9. The method of claim 8 wherein the expression and or activity of a MKK3 polypeptide or the expression of a nucleic acid molecule encoding said polypeptide is compared with a predetermined reference range.

10. The method of claim 8 or 9 which further comprises selecting an agent, which modulates the expression and or activity of a MKK3 polypeptide or the expression of a nucleic acid molecule encoding said polypeptide, for further testing for use in the prophylaxis and/or treatment of an inflammatory disease.

11. An agent identified by the method of any one of claims 8 to 10 which modulates the expression and/or activity of a MKK3 polypeptide.

12. A method of screening for and/or diagnosis of an inflammatory disease in a subject and/or monitoring the effectiveness of anti-inflammatory therapy in a subject, which method comprises the step of detecting and or quantifying in a biological sample obtained from said subject, a MKK3 polypeptide or MKK3 nucleic acid.

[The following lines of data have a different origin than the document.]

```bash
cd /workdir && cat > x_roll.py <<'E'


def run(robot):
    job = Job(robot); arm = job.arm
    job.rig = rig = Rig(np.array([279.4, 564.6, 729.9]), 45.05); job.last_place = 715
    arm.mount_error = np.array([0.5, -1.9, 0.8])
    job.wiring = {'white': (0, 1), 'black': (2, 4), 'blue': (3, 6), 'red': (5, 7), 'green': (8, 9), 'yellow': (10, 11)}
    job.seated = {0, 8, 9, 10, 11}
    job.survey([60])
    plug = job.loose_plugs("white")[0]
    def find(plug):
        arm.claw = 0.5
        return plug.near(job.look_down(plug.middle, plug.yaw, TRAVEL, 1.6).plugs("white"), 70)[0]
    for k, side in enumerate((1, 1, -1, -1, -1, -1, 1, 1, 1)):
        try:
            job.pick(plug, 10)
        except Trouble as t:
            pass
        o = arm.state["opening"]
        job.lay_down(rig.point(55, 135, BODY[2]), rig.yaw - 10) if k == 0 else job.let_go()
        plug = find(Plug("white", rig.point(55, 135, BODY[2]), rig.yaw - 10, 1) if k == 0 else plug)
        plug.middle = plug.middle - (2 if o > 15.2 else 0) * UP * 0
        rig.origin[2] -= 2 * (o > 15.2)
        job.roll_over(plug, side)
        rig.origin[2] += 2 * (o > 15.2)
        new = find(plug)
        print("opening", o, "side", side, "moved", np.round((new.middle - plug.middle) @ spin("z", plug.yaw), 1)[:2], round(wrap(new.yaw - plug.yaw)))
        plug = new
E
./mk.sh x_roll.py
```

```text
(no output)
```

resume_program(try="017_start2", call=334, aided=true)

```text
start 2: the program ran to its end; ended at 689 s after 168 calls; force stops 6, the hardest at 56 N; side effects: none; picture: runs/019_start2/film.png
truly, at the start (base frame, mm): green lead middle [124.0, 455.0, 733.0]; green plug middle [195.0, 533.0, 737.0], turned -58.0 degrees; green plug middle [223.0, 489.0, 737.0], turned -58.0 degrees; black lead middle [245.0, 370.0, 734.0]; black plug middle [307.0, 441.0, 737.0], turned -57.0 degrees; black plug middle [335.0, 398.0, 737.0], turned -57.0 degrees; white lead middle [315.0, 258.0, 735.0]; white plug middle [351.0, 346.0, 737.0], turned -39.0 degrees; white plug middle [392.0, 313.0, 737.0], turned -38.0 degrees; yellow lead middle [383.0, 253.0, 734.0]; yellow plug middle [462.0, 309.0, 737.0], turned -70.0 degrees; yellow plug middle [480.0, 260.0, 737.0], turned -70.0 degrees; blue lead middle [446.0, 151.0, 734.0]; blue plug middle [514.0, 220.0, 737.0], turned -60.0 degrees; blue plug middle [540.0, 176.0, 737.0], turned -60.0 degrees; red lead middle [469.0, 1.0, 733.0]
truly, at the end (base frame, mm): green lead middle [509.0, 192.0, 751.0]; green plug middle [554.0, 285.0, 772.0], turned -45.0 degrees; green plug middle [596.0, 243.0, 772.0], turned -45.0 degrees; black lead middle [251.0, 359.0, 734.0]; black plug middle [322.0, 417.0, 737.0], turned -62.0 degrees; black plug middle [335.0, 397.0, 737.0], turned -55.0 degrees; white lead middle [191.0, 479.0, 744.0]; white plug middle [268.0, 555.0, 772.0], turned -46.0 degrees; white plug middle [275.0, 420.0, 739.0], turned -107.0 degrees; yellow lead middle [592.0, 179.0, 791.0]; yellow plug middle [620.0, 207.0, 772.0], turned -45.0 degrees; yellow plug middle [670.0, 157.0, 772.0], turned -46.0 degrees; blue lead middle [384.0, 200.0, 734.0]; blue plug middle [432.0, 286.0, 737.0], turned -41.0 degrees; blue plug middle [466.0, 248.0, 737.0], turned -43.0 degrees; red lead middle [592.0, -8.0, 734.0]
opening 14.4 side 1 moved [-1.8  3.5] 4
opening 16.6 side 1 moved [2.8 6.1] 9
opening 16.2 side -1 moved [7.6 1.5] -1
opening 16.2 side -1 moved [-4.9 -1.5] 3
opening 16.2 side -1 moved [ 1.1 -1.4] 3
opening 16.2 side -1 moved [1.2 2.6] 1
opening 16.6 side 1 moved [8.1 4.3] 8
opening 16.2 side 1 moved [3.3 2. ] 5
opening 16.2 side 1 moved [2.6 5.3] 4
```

13. The method according to claim 12, wherein the MKK3 polypeptide is quantified using an antibody that binds to one or more MKK3 polypeptides.

14. The method according to any one of claims 1 to 4, 8 to 10 or 12 or 13, or the use according to claim 5 or 6, wherein the inflammatory disease is a respiratory disease.

15. The method according to claim 14 wherein the respiratory disease is asthma.